Я увидел молодую женщину. Она сидела за столом и писала на пишущей машинке под диктовку старика, который ходил взад и вперед по комнате, заложив руки за спину. Это была самая красивая и изящная молодая женщина, какую я когда-нибудь видел… Почему-то лицо ее показалось мне знакомым. Однако я не знал, кто она, до тех пор, пока не увидел ее портрет в иллюстрированном журнале: это была известная артистка мисс Эрдферн.
В следующий вечер я снова спустился; на этот раз старик не диктовал, а разговаривал с молодой женщиной.
Она приезжала, таким образом, из театра каждый вечер и оставалась у старика иногда до двух часов ночи.

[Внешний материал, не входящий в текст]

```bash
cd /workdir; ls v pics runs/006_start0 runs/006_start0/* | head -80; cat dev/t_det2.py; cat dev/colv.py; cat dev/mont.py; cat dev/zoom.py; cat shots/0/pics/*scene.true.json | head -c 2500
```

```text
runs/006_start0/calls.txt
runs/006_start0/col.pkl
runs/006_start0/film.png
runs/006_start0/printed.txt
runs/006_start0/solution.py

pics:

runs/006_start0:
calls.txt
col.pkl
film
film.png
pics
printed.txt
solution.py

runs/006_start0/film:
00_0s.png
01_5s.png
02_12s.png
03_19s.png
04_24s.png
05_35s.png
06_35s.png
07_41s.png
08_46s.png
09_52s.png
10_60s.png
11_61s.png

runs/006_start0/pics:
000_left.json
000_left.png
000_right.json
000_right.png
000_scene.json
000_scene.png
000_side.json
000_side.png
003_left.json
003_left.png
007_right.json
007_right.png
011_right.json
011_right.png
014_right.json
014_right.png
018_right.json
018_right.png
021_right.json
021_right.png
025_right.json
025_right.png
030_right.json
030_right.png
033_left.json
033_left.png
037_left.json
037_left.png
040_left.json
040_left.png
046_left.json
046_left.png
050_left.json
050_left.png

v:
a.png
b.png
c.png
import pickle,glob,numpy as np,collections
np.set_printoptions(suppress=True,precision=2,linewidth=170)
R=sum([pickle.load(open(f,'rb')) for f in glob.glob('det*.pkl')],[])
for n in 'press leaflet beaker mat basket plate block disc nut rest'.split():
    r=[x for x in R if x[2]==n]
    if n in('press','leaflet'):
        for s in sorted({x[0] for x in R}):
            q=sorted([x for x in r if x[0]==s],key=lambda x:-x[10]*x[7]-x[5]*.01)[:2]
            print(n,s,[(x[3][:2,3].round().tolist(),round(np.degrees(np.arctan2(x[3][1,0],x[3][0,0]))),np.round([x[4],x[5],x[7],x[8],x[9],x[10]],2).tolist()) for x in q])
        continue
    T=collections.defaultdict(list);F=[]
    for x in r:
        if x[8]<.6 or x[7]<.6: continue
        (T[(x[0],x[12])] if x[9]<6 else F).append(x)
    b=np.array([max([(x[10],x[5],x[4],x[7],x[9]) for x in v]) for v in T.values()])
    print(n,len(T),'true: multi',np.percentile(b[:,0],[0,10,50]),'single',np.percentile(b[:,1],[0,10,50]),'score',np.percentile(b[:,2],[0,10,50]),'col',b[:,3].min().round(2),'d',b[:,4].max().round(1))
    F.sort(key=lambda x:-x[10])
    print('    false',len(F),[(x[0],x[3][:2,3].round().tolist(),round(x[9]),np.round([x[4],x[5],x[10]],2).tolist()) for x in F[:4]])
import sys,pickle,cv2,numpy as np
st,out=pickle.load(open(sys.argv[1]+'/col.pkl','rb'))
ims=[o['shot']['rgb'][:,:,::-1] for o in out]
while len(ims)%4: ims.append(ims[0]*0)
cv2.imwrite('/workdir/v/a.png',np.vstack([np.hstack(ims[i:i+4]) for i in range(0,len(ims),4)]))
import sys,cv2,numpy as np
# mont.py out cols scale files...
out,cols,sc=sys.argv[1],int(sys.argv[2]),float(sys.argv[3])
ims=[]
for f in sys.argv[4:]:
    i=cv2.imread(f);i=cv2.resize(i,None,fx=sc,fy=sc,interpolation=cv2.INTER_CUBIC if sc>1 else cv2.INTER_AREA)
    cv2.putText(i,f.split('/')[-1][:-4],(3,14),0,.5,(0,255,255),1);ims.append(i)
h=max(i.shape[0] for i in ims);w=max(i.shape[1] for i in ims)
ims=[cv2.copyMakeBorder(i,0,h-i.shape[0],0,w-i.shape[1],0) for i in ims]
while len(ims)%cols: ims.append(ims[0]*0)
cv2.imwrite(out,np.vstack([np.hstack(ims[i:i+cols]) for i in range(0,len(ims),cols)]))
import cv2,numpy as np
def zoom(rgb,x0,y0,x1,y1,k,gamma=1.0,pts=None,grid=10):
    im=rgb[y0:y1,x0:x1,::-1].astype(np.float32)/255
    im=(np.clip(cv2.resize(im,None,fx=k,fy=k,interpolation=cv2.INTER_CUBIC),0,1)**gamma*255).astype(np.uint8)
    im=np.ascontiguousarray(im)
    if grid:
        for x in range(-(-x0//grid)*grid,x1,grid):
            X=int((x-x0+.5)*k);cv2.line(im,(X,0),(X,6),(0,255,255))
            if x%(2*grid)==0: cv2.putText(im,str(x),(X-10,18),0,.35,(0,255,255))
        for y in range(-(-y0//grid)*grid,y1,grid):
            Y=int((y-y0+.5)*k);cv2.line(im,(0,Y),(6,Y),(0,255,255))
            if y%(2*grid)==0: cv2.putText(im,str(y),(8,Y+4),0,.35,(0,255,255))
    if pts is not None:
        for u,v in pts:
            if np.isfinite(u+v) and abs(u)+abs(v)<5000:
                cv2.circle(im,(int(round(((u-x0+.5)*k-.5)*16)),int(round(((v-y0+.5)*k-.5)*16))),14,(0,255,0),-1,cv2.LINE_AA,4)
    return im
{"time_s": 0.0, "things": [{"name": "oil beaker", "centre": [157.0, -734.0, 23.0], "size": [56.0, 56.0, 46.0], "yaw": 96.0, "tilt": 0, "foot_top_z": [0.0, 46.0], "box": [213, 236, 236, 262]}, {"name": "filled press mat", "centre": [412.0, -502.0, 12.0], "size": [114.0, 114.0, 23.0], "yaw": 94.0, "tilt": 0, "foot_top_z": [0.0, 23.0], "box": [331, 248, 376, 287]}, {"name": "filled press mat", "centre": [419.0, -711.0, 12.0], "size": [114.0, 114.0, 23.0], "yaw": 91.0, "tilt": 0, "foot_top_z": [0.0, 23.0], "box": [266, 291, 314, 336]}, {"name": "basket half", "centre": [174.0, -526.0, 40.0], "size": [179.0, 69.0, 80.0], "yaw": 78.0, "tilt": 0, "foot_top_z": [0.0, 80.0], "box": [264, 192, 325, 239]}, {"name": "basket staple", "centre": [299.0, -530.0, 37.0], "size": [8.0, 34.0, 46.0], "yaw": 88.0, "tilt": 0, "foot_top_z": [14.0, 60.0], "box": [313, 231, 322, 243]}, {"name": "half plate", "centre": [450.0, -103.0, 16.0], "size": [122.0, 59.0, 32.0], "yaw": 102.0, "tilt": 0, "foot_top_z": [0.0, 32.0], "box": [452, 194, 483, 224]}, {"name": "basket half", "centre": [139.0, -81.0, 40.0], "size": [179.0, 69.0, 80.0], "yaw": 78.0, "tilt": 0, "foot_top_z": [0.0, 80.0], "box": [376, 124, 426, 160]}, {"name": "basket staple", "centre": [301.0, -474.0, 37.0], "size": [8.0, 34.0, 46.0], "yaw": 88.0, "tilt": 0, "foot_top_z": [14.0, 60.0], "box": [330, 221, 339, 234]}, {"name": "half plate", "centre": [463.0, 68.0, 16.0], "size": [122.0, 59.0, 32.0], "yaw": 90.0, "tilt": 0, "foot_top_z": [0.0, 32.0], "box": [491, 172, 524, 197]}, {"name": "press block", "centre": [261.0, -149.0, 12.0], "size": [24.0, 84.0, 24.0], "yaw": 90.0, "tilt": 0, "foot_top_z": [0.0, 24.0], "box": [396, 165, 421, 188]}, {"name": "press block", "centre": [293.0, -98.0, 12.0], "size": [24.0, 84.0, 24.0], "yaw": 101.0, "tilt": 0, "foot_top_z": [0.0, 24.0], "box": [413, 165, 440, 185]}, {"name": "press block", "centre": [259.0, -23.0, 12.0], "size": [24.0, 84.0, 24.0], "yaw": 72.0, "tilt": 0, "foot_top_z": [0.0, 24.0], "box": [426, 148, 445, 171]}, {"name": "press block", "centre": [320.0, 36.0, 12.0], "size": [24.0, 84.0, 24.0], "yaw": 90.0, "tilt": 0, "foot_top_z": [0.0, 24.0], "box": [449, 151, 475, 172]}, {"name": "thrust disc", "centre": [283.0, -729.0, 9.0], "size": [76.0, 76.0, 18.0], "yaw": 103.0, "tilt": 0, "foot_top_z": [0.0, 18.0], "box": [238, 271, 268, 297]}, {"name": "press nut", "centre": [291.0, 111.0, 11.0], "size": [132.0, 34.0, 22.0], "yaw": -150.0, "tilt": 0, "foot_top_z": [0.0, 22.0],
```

Однажды старик строгим голосом спросил: «Урсула, где же булавка?» Молодая женщина тотчас же ответила: «Она же должна быть здесь!» Трэнсмир пробормотал что-то про себя, а затем воскликнул: «Да! Вот она!»
В конце концов мне удалось таки кое-чем поживиться… (Тут Вальтерс подробно описал все присвоенные им вещи.)
Когда старик оставался один, он обыкновенно усаживался за стол с кистью в руке. Перед ним стояло небольшое фарфоровое блюдо. Я не знаю, что он раскрашивал, ибо никогда не видел ни одной его картины. Я часто наблюдал за ним по ночам и неизменно заставал его за этим занятием. Он никогда не рисовал на полотне, а всегда на бумаге, и черными чернилами. Бумага была очень тонкая: окно как-то было раскрыто, и один из листов вылетел при порыве ветра…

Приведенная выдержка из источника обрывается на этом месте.